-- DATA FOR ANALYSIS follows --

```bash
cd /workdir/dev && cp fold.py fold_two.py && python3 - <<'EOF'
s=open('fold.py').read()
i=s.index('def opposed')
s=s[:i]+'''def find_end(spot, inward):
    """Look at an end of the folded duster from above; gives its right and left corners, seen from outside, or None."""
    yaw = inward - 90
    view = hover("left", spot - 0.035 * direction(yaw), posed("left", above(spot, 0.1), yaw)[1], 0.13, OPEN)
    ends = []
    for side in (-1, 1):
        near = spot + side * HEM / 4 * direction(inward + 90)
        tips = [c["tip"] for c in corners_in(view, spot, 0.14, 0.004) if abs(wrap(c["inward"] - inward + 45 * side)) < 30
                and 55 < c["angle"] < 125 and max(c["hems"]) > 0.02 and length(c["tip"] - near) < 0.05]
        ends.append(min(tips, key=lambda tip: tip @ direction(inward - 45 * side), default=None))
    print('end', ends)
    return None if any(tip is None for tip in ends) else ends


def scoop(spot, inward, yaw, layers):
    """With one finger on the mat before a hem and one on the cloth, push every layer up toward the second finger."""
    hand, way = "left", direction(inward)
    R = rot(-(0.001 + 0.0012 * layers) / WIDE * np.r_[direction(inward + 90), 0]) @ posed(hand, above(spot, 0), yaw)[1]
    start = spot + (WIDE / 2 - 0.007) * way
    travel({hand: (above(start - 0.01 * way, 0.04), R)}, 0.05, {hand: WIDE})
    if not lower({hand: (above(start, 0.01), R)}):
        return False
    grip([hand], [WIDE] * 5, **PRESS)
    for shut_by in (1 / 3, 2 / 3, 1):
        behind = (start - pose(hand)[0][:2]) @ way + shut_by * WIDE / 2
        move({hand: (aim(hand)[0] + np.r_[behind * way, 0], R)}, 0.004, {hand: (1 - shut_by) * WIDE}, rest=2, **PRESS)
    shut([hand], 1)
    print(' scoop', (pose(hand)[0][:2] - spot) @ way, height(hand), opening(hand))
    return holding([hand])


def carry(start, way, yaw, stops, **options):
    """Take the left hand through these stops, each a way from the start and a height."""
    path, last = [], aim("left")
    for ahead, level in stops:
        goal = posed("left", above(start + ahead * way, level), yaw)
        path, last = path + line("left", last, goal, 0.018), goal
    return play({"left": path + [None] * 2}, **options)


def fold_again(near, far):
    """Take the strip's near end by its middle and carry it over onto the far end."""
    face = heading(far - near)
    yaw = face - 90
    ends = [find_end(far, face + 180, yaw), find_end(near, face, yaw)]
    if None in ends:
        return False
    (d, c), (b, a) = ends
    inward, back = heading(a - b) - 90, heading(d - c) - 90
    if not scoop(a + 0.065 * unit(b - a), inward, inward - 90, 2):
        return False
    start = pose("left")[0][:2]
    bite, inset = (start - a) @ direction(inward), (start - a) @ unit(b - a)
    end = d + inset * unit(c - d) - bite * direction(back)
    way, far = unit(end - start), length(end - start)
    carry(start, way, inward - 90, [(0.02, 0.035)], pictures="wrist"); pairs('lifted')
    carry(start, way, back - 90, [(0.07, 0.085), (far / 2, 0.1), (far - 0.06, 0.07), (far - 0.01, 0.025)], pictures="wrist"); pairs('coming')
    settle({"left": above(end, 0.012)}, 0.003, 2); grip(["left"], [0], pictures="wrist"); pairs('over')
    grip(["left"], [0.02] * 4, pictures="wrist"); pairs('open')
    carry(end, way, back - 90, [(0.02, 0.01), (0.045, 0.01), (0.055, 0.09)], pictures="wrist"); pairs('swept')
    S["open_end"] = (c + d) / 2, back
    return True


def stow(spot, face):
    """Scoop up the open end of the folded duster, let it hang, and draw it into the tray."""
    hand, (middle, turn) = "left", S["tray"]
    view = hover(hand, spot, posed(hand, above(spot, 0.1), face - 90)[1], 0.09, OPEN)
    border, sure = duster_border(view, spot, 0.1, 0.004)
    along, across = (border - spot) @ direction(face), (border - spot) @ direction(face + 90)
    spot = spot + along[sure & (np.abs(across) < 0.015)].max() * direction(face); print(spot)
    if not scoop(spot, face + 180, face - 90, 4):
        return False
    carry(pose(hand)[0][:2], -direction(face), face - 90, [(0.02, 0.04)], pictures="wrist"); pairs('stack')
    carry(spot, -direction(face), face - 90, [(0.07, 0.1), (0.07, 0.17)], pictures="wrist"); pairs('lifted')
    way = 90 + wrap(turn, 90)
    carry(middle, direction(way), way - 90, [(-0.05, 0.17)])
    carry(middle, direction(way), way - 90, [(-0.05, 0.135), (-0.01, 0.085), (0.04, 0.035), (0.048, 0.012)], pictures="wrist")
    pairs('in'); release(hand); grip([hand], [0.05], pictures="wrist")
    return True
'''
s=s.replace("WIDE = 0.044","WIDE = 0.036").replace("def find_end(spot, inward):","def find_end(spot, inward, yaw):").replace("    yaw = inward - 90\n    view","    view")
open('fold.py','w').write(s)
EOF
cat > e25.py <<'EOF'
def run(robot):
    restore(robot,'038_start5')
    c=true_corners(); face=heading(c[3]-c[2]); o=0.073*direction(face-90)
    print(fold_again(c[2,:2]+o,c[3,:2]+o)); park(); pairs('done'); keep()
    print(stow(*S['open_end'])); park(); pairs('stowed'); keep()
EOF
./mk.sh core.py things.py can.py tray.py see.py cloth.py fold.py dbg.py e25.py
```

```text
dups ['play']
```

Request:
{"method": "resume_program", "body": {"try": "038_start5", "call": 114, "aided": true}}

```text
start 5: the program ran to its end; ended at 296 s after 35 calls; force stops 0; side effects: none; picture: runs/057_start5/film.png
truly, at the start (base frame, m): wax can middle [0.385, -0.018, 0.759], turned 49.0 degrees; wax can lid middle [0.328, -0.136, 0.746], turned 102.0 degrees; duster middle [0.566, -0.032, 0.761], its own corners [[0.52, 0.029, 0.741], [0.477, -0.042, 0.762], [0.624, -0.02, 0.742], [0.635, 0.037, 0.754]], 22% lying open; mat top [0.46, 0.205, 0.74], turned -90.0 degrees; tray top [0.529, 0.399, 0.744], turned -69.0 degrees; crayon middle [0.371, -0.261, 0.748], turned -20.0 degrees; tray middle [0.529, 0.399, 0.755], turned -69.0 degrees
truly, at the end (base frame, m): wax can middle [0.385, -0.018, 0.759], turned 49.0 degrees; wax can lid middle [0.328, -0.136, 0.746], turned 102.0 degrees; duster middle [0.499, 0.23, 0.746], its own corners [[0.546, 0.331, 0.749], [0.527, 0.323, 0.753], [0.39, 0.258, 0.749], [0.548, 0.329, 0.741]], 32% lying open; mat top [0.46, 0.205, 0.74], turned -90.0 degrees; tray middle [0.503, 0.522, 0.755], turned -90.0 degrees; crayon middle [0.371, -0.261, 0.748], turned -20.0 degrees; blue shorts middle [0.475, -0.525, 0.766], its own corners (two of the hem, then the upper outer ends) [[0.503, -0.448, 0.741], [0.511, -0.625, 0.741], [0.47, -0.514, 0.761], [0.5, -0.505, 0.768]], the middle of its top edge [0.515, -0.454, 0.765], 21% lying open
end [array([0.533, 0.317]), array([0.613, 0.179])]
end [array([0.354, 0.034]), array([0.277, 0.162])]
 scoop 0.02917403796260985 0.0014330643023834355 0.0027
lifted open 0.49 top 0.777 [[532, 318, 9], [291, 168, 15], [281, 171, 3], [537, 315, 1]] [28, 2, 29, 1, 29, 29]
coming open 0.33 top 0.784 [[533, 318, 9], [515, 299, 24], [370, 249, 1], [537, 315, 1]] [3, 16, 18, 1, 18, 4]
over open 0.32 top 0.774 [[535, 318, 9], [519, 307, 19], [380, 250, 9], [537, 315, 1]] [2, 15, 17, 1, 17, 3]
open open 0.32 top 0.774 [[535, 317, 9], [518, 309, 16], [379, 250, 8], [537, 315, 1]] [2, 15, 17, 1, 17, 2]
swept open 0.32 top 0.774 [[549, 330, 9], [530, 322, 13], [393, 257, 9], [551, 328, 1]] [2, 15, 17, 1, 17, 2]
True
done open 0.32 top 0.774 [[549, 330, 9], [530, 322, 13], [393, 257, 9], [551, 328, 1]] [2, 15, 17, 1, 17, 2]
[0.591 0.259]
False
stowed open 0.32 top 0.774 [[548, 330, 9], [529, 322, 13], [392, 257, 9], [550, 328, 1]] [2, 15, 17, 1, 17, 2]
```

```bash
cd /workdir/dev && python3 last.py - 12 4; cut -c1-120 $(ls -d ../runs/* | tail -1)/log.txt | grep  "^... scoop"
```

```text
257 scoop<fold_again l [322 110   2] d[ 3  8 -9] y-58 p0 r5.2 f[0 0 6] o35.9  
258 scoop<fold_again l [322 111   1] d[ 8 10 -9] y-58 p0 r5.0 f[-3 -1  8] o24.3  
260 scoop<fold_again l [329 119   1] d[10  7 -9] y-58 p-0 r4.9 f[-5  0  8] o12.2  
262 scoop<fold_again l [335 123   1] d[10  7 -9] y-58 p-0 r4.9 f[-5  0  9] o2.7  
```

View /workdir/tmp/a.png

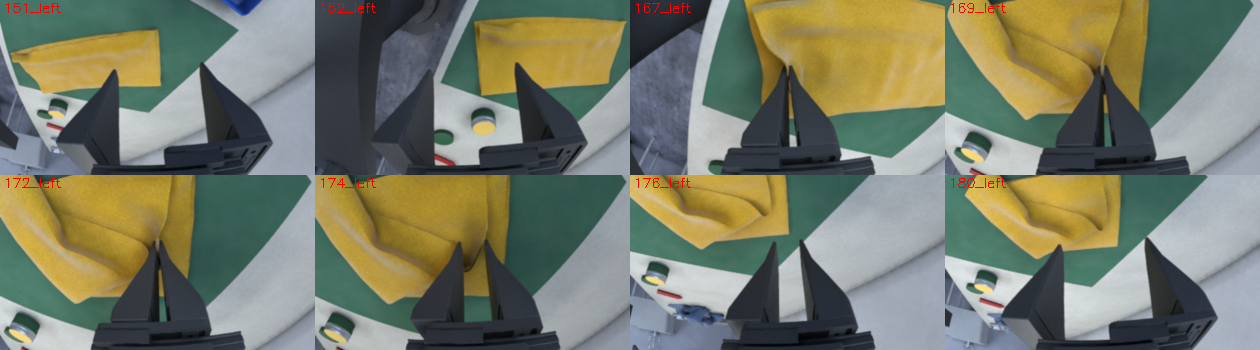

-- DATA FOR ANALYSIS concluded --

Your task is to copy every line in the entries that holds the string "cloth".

    """With one finger on the mat before a hem and one on the cloth, push every layer up toward the second finger."""
./mk.sh core.py things.py can.py tray.py see.py cloth.py fold.py dbg.py e25.py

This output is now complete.